I hate to lose. When you lose there's always someone there to tell you 'I could have done that better.', or, 'Timmy, I told you you couldn't do it.', or my personal favorite, 'Face it, Timmy! You just aren't good enough.' Yeah, I hate that one the most. It's like confirming everything I already think. Not to mention it's a real downer, and speaking of downer I'm taking a psychology class. I think the only reason they don't call it 'Textbook reasons why everyone in the world is screwed up' is because it would be too hard to fit that all onto a transcript. Bruce said the class would be good for me. I didn't agree with him at all, but I'm taking the class. So, I think it's pretty clear that I lost that fight, and Dick was there to rub it in as much as possible. Then again, Dick is always there to remind me just how much better he is and always will be. He always tells me he's joking, but he doesn't realize how right he really is about all of that.
Anyway, you would think all of that would mean I love to win. Well, you would be wrong. I don't like winning either. When you win, you learn nothing beyond the fact that whatever you are doing seems to work, so why change? The problem is, there are so many reasons to change, even if something does work. The main reason is, you get too used to the way you do something, and then you get careless. Unfortunately, in this life if you get careless, you, or someone close to you, ends up dead. Then you are back to the whole downer bit. Really, it's starting to seem like most of life ends or starts with a downer--which is a really uplifting thought, no? I was always told I have a very interesting view on humor and life--mostly by Dick.
Dick never takes anything seriously and I take everything too seriously. He is always telling me that you don't shut off your brain just because you laugh and I know that, but the truth is it's just easier to be all down to business when dealing with people. I get answers nice and quick, and I don't actually have to deal with whatever people are thinking or feeling. Dick worries about me becoming too much like Batman. I'm worried I'm already there, and if that's the case that means that's just one more fight I've lost. You see it's just an endless cycle of winning and losing and barely getting by. No one stops, no one thinks, and no one questions. We just follow the cycle and call it life.
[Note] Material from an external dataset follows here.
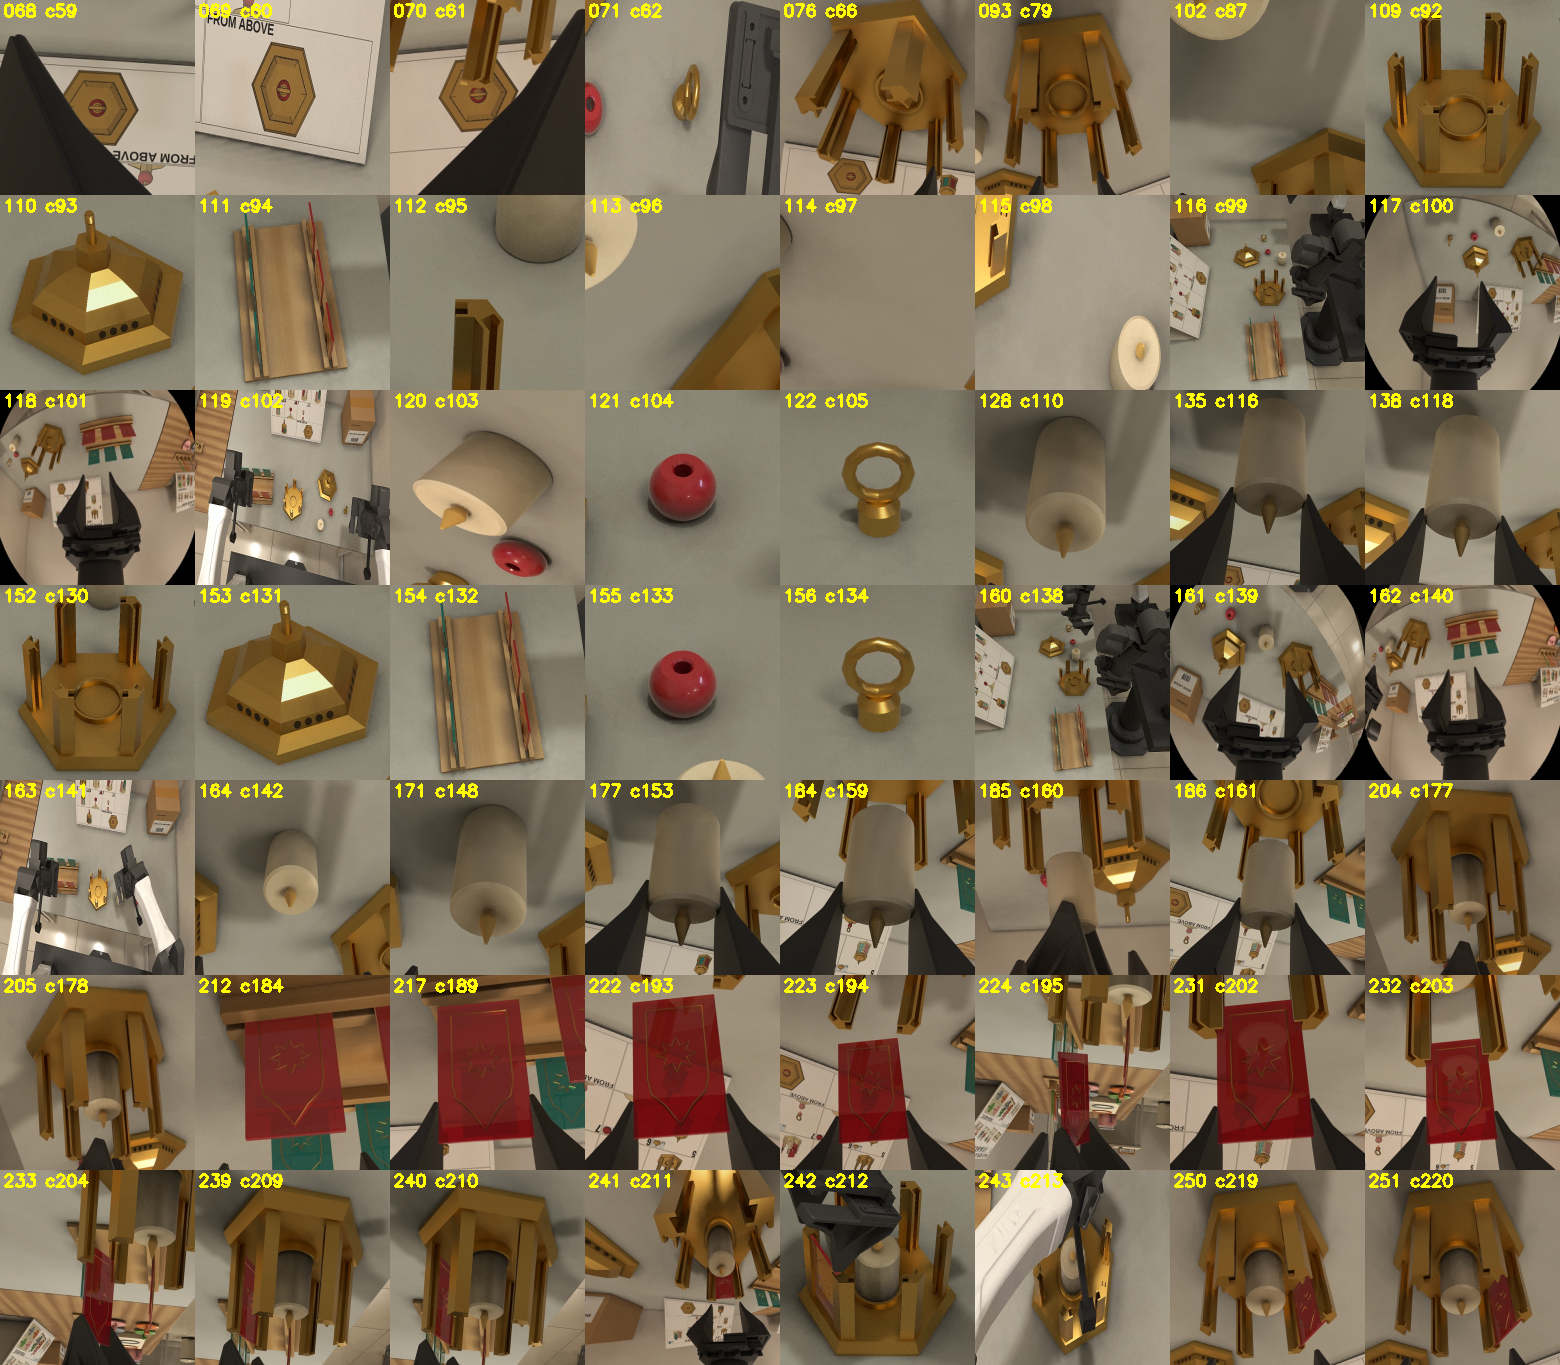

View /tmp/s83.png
And I know that if I opened that damn psychology book there would be a nice big word to describe what I'm feeling, thinking, and doing right now. I know that damn book would tell me it all has to deal with my childhood. Yeah, like I really want to go there. I mean, don't get me wrong. I think that psychology has its purposes, and it's useful. It's just do I really want to understand how people like Joker, Harley, or Two-Face think? I prefer the track-them-down, outsmart them, and take-them-back-to-where-they-belong method. I prefer thinking about them and dealing with them as little as possible.
Maybe my real problem is that I do understand them--at least far more than I would like. Maybe I can see how easy it is for an average person to just snap one day and if it's that easy for an average person, how much easier is it for a not so average person? How easy is it for someone who lives two different lives to just lose it all?
Is that really a fight that I can stand to lose? Where does that leave me if, or even more frightening, when that happens? Where does questioning my own sanity meet slowly losing my sanity? Or worse, will I care once I've lost it? Will I even notice? How can a person be in a completely alternate reality and not notice? That just seems cruel…to have lost everything and not notice. That has to be the cruelest form of torture there is. There are times when knowing that I'm sane is the only thing that gets me through. So, how do I deal with the reality that not only am I thinking about all of this, but I have Bruce to thank for that?
If it wasn't for his insistence that this would be good for me I wouldn't be dealing with any of this right now. Then again, I guess in a way I'm not really dealing with anything...just sort of pondering things. I mean, it's not like I can fix any of it. It's not like I can stop any of it from happening, and that's the worst part. The fact that I can fight and think the way I do and I still can't stop seeing all the similarities between us and the crazy psychos we take down nightly is just disturbing.
Then again most of my life is disturbing, but such is life when you are a bat…right? In my life, there seem to be two types of people: those who underestimate me, and those who think I can do so much more than what I'm capable of. People think I prefer to be around those who push me towards a goal. Not really the case, but who am I to argue with the way people think things work? The thing is, it's easier to be around the ones who underestimate me. When people expect nothing from you, it's easy to give them something…anything to make them stop talking; because, if you avoid a fight, you can't win or lose it. I mean that's the point, isn't it? Not to win or lose, but to survive, and surviving is what I'm good at. At least I hope I'm good at surviving.